News24
- Country: Bangladesh
- Broadcast area: Nationwide
- Headquarters: Bashundhara Residential Area, Baridhara, Dhaka

Programming
- Language: Bengali
- Picture format: 1080i HDTV (downscaled to 16:9 576i for SDTV sets)

Ownership
- Owner: East West Media Group
- Sister channels: T Sports

History
- Launched: 28 July 2016; 10 years ago

Links
- Website: news24bd.tv

= News24 (Bangladeshi TV channel) =

Bangladeshi News channel

News24 (নিউজ টোয়েন্টিফোর), stylized as NEWS24, is a Bangladeshi Bengali-language satellite and cable pay television channel dedicated to news programming. It began broadcasts on 28 July 2016 and is owned by East West Media Group, a subsidiary of Bashundhara Group. News24 is based in the Bashundhara Residential Area in Baridhara. News24 is sister to T Sports, a sports channel, and privately owned radio station Radio Capital.

==History==
In November 2013, the Bangladesh Telecommunication Regulatory Commission granted East West Media Group a broadcasting license to operate News24. It received its frequency allocation in January 2015. Its logo was officially revealed in February 2016. The channel began test broadcasts on 25 March 2016 at 19:00 (BST).

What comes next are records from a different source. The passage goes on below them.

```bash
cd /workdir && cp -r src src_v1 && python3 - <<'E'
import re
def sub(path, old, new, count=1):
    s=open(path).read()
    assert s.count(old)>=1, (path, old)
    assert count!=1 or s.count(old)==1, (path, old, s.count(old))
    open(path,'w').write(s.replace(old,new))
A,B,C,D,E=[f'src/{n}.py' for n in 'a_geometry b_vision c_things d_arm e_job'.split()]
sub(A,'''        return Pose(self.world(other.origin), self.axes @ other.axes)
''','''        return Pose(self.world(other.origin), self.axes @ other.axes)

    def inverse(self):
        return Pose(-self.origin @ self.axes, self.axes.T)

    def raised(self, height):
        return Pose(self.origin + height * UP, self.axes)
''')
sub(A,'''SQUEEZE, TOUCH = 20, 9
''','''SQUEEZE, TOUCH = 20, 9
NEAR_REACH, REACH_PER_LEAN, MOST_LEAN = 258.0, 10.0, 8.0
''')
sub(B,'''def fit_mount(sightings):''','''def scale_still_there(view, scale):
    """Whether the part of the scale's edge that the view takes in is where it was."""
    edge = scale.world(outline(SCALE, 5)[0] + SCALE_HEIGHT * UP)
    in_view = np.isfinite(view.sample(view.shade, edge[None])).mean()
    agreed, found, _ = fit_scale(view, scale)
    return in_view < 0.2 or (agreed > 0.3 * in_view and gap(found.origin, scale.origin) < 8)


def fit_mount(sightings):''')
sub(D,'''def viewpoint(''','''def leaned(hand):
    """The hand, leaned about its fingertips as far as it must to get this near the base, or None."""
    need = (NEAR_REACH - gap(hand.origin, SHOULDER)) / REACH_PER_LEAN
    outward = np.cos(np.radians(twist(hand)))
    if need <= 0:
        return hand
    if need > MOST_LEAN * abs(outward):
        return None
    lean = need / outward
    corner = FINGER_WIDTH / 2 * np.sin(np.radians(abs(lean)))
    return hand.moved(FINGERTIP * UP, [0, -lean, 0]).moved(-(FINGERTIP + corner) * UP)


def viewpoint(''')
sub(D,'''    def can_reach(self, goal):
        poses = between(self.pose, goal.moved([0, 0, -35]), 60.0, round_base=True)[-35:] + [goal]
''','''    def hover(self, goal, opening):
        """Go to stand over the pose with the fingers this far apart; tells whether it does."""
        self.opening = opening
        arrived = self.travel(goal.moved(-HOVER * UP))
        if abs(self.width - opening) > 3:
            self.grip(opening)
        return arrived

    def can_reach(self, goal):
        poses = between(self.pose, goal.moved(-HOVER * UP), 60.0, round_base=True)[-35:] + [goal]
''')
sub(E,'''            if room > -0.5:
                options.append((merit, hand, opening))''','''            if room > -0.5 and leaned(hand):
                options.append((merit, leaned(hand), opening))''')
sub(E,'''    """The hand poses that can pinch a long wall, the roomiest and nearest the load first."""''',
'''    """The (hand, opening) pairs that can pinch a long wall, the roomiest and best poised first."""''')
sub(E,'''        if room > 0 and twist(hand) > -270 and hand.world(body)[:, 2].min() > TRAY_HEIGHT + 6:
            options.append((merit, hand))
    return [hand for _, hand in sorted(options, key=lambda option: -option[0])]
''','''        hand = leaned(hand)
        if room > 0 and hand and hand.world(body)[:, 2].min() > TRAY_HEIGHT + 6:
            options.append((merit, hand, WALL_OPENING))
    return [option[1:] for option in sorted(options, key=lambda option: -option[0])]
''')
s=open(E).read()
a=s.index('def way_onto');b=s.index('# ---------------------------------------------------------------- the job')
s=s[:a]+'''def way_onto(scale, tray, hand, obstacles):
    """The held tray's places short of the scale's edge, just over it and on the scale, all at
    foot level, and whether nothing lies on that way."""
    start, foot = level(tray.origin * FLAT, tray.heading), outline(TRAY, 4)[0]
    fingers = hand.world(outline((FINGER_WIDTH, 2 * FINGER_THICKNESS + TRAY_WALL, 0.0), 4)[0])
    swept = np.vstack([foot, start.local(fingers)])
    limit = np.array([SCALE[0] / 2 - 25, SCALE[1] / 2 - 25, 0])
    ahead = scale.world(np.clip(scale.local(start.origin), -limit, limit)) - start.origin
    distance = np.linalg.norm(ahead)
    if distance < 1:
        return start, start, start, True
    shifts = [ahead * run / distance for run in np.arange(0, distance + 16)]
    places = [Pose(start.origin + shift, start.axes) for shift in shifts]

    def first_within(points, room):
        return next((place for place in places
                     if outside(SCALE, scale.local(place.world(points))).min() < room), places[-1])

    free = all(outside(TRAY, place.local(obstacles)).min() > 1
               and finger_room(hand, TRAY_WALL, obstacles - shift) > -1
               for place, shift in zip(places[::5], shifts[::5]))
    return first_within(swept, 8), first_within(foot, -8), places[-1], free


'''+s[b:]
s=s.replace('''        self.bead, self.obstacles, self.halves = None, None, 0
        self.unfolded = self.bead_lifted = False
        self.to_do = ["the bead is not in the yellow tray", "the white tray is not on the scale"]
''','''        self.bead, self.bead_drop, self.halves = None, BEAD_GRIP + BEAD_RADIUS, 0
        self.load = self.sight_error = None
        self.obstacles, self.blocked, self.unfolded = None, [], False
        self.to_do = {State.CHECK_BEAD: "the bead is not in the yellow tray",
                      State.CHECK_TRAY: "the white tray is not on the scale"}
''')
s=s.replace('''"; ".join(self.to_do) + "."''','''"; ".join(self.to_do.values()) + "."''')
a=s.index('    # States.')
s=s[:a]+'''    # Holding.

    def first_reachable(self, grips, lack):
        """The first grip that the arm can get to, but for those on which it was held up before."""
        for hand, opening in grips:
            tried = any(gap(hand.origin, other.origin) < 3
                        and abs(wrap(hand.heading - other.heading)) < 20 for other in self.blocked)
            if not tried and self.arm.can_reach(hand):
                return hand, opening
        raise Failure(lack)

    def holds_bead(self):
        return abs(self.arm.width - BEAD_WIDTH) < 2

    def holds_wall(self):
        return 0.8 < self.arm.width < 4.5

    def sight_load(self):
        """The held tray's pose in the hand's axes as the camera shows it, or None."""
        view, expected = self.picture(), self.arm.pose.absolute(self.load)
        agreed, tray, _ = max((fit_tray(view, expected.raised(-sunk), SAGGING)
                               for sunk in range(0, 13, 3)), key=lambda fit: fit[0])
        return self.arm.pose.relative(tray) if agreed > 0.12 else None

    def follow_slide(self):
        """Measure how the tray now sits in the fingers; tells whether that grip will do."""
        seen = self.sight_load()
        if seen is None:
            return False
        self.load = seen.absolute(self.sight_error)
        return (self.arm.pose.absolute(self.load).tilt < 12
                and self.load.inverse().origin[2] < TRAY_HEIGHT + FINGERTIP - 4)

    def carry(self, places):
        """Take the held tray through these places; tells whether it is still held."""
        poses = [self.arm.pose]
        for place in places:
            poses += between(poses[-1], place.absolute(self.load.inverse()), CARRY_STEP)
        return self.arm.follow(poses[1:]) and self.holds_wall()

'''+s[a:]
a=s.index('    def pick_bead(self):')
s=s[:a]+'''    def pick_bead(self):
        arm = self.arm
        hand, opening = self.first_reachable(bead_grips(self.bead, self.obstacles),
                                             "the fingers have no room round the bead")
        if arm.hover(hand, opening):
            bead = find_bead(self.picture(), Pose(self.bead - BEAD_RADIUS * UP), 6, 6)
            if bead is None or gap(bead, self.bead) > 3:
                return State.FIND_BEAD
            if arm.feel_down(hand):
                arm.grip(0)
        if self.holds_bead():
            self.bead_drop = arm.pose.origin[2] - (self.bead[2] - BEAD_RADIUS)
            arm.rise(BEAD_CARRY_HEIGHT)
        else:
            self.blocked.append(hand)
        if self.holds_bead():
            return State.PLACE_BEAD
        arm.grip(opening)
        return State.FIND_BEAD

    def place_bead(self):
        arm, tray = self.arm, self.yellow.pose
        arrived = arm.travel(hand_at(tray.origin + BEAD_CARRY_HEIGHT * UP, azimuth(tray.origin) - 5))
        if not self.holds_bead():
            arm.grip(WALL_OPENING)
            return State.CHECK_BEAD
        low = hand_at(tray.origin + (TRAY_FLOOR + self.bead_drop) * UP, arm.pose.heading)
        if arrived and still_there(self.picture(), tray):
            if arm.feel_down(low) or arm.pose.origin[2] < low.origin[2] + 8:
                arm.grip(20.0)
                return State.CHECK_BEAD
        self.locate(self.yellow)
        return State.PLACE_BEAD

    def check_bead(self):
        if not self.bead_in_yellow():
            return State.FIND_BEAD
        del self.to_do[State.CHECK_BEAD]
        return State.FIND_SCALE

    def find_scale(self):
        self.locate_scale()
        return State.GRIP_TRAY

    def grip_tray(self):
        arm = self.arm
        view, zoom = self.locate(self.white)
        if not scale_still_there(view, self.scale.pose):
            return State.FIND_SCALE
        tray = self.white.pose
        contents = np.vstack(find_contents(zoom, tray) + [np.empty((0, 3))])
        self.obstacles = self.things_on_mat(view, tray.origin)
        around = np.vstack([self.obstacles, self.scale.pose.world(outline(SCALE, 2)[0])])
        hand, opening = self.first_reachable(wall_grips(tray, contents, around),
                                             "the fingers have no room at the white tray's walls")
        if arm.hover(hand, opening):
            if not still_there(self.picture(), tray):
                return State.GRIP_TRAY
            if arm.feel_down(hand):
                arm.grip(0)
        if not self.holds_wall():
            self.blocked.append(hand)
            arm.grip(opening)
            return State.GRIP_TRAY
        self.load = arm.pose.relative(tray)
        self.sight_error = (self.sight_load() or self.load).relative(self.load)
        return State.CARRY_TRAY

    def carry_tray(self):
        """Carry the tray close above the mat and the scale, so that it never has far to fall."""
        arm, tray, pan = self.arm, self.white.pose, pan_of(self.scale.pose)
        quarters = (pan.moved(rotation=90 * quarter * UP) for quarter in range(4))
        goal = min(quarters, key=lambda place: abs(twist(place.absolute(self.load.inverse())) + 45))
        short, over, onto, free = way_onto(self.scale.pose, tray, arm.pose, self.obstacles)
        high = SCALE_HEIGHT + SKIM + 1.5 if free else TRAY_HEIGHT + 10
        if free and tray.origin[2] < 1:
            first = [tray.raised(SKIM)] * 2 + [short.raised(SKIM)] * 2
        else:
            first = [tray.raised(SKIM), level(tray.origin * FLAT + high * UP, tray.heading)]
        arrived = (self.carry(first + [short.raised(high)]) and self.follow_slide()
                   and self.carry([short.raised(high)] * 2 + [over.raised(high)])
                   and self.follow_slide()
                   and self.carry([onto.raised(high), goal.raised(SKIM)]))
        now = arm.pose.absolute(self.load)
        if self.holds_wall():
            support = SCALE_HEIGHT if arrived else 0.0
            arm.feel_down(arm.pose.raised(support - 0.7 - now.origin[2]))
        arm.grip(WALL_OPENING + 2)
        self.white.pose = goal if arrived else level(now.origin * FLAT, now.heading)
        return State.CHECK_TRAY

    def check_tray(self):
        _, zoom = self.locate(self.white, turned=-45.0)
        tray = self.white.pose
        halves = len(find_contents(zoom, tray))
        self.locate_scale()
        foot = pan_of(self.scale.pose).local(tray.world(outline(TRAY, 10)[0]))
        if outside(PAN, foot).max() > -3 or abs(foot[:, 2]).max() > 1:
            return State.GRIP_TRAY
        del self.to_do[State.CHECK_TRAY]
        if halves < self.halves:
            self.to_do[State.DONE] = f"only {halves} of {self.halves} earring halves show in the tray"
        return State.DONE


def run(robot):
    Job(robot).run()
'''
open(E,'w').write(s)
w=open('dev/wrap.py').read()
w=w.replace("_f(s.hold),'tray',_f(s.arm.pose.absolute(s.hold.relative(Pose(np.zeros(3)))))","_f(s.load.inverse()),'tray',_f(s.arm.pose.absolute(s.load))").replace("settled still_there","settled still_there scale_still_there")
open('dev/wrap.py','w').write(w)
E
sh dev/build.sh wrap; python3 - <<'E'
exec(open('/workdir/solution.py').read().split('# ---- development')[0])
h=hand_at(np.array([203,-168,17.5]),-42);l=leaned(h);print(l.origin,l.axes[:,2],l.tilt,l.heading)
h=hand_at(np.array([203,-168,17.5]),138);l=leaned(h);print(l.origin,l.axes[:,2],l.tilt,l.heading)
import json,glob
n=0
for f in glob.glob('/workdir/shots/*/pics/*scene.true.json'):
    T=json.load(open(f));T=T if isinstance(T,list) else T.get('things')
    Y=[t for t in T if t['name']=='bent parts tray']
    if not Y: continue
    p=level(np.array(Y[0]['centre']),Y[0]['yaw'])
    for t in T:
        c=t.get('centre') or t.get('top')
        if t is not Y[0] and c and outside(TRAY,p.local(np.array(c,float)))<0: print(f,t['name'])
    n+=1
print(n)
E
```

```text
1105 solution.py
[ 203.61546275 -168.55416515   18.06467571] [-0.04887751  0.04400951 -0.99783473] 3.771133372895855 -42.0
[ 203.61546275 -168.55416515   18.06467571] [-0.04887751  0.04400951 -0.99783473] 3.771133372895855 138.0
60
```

News24 was one of the nine Bangladeshi television channels to sign an agreement with Bdnews24.com to subscribe to a video-based news agency run by children called Prism in May 2016. The channel officially went on the air on 28 July 2016, claiming to stay "biased to the people" at its inaugural ceremony in the International Convention City Bashundhara in Dhaka.

==Programming==

- Aj Shokaler Bangaldesh
- Alokito Protidin
- Amar Krishi Amar Khamar
- Antorjatik Sangbad
- Bangladesh Live
- Bishesh Sakkhatkar
- Bisshe Onno Rokom Sangbad
- Biz Sanglap
- Chattogram Protidin
- Dupurer Sangbad
- English News
- Islam o Amra
- Jonotontro Gonotontro
- News24 Business
- News24 Desh
- Newsroom Sanglap
- Orthoniti Bhabna
- Rater Sangbad
- Shastho Sanglap
- Sholpo Doirgho Golpo
- Shondhar Sangbad
- Sokaler Sangbad
- Sports Special
- Team Undercover

==Organisation==
Sayem Sobhan is the managing director of News24. Shahnaz Munni is the chief news editor. Naem Nizam was the CEO of the channel from its inception until November 2021, when he was relieved from his position.